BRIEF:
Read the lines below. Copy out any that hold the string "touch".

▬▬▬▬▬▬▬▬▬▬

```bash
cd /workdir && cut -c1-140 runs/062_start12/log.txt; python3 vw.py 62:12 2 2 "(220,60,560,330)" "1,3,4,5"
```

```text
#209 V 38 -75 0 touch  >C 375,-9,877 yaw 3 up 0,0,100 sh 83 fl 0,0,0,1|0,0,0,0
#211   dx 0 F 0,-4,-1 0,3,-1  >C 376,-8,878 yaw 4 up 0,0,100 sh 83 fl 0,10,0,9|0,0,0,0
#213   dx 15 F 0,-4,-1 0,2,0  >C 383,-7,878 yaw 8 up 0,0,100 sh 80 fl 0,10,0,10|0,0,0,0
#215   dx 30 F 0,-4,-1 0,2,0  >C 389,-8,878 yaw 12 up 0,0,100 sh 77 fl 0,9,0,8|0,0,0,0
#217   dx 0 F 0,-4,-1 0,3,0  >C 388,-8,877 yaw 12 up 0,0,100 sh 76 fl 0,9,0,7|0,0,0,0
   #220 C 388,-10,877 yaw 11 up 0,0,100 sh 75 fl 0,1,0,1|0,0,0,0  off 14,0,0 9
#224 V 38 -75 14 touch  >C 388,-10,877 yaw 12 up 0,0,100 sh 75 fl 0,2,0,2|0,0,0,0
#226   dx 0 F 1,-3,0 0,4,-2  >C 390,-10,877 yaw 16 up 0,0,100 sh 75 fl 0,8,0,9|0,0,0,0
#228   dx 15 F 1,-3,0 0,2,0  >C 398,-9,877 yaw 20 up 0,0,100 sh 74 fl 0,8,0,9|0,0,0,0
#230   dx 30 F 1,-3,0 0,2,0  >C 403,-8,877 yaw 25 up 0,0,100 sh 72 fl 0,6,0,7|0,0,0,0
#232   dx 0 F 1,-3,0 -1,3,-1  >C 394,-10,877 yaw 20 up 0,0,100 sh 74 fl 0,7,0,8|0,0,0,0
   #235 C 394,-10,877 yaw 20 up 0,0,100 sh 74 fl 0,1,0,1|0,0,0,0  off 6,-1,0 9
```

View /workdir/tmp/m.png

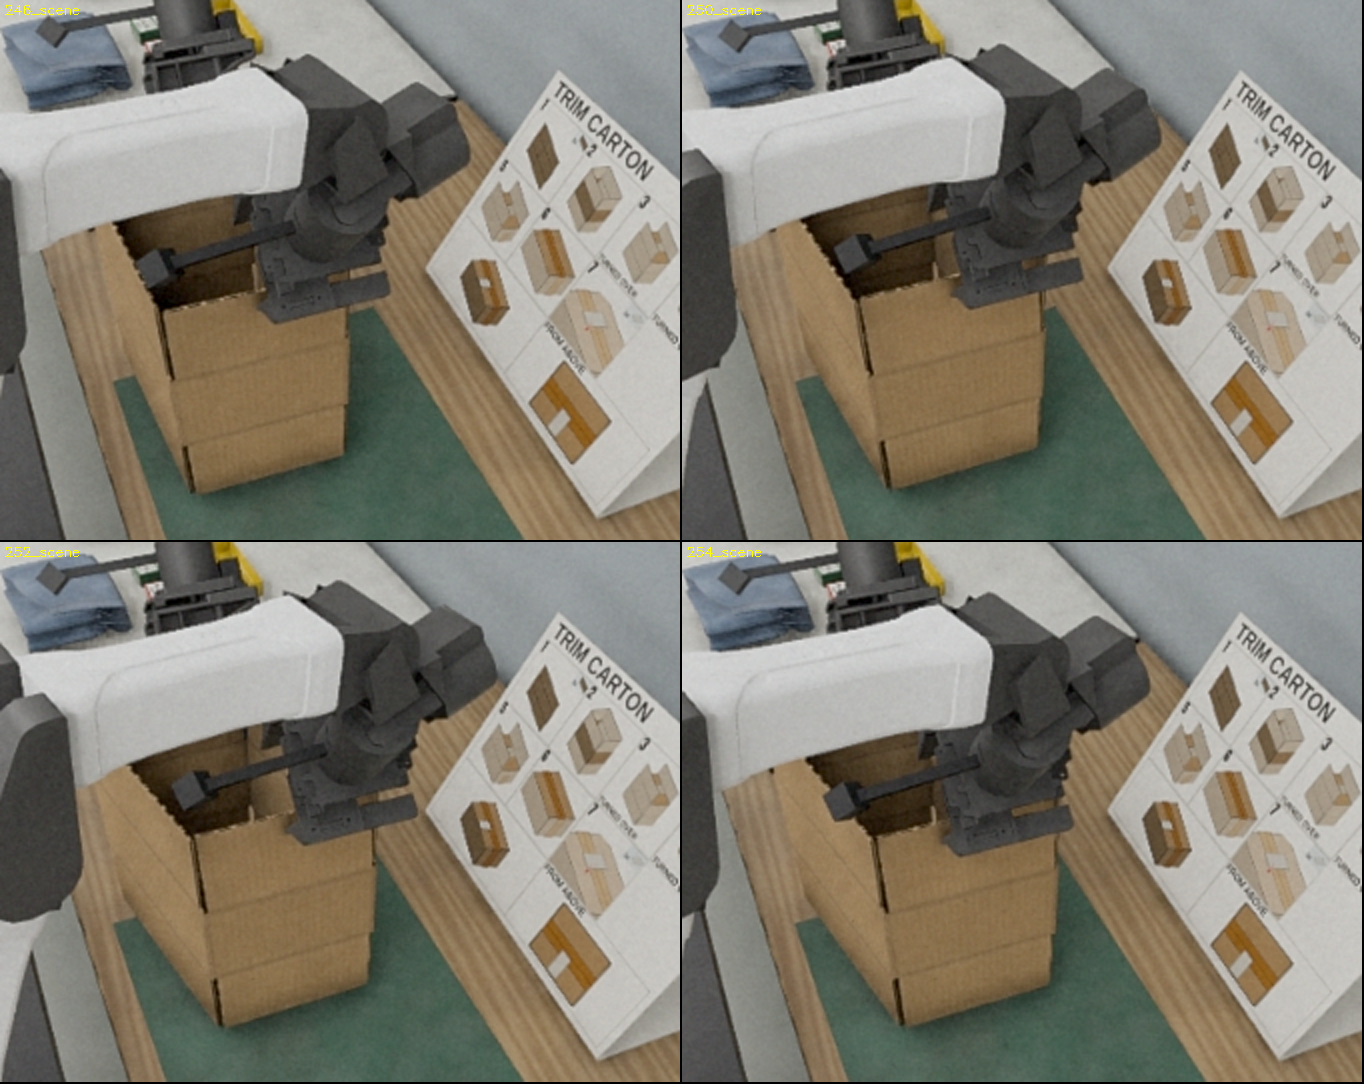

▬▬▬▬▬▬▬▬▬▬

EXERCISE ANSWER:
#209 V 38 -75 0 touch  >C 375,-9,877 yaw 3 up 0,0,100 sh 83 fl 0,0,0,1|0,0,0,0
#224 V 38 -75 14 touch  >C 388,-10,877 yaw 12 up 0,0,100 sh 75 fl 0,2,0,2|0,0,0,0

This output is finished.